The story
Te encuentras en un rincón privilegiado del Bosque de Chapultepec, justo en el número 51 de Paseo de la Reforma. Detente un momento y observa cómo la arquitectura parece emerger de la propia tierra, fundiéndose con los fresnos y encinos que nos rodean. Este es el Museo Tamayo Arte Contemporáneo, una joya del brutalismo mexicano que es, en sí misma, una pieza de arte habitable.
Inaugurado en 1981, este edificio es el resultado del genio de los arquitectos Teodoro González de León y Abraham Zabludovsky. Si miras con atención las paredes, notarás ese concreto cincelado con grano de mármol que se ha vuelto un sello distintivo de la Ciudad de México.
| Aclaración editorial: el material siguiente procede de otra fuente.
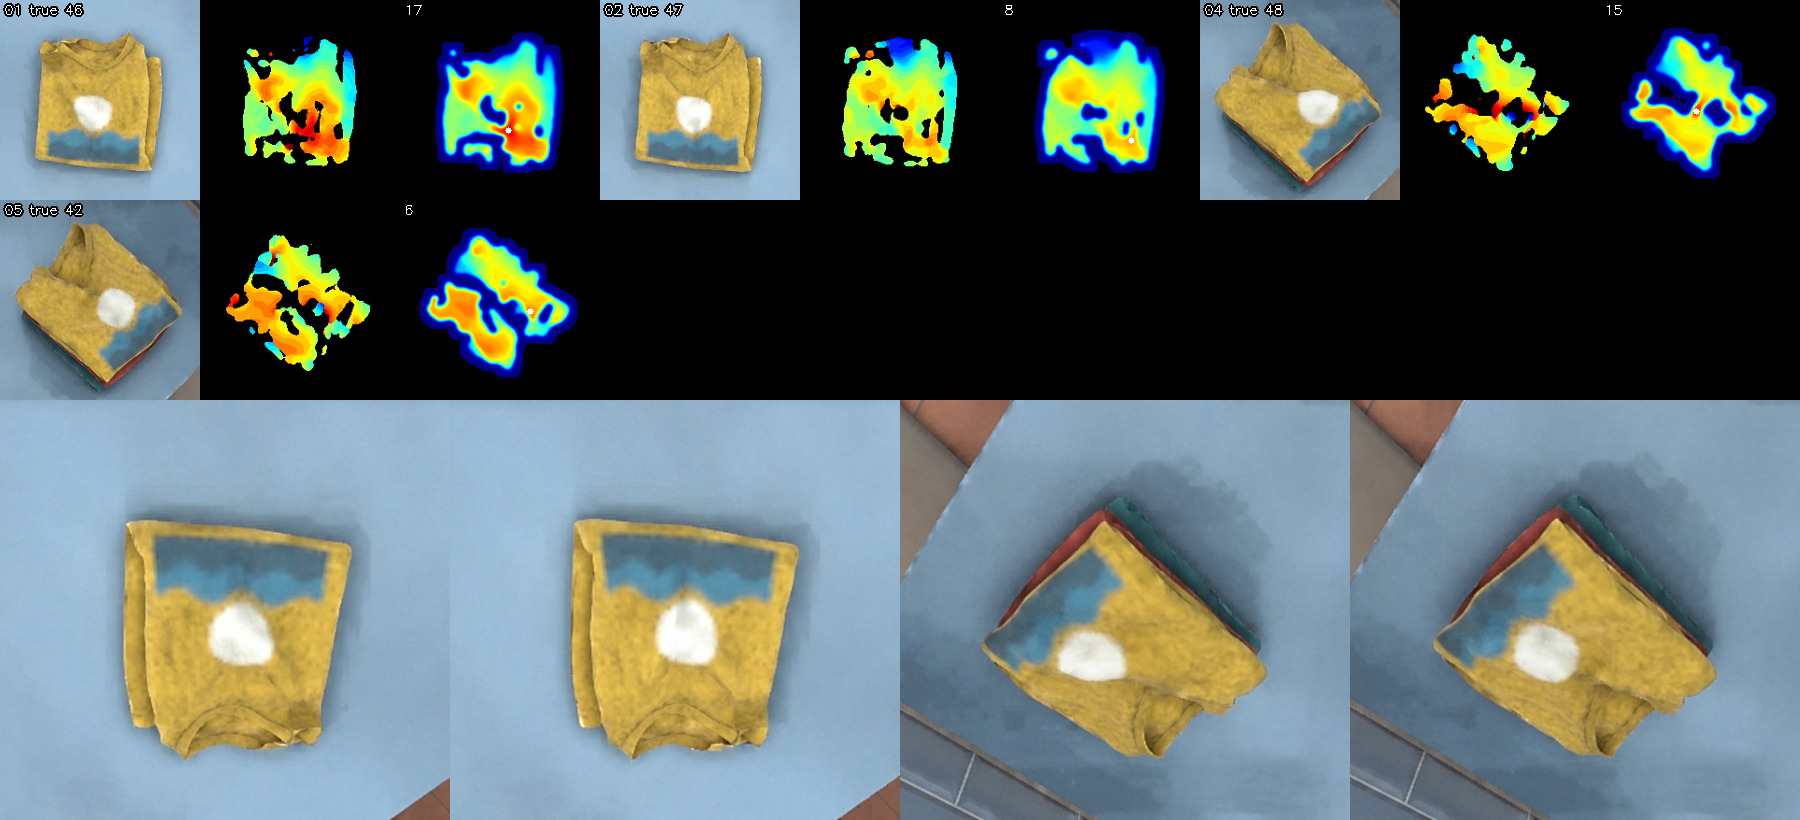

Los arquitectos diseñaron el museo no como una caja cerrada, sino como una serie de volúmenes que respetan los niveles del terreno, creando esos taludes cargados de vegetación que parecen pendientes naturales.
El edificio no se impone al bosque; se esconde y se revela entre las hojas. Pero, ¿quién fue el hombre detrás de esta visión? Rufino Tamayo, el pintor oaxaqueño que conquistó el mundo con sus texturas y colores cósmicos, tenía un sueño muy específico.
A diferencia de otros grandes artistas que buscaban la gloria personal, Tamayo no quería un museo para exhibir únicamente su propia obra. Junto a su esposa Olga, dedicó décadas a coleccionar piezas de los artistas internacionales más importantes de su tiempo, desde Picasso y Miró hasta Rothko y Francis Bacon. Su objetivo era que el pueblo de México pudiera conocer el arte de vanguardia mundial de primera mano, sin tener que cruzar el océano.
Al caminar hacia la entrada, nota cómo la luz juega un papel fundamental. Los grandes ventanales y los tragaluces cenitales permiten que el bosque entre al museo. Es un espacio que respira.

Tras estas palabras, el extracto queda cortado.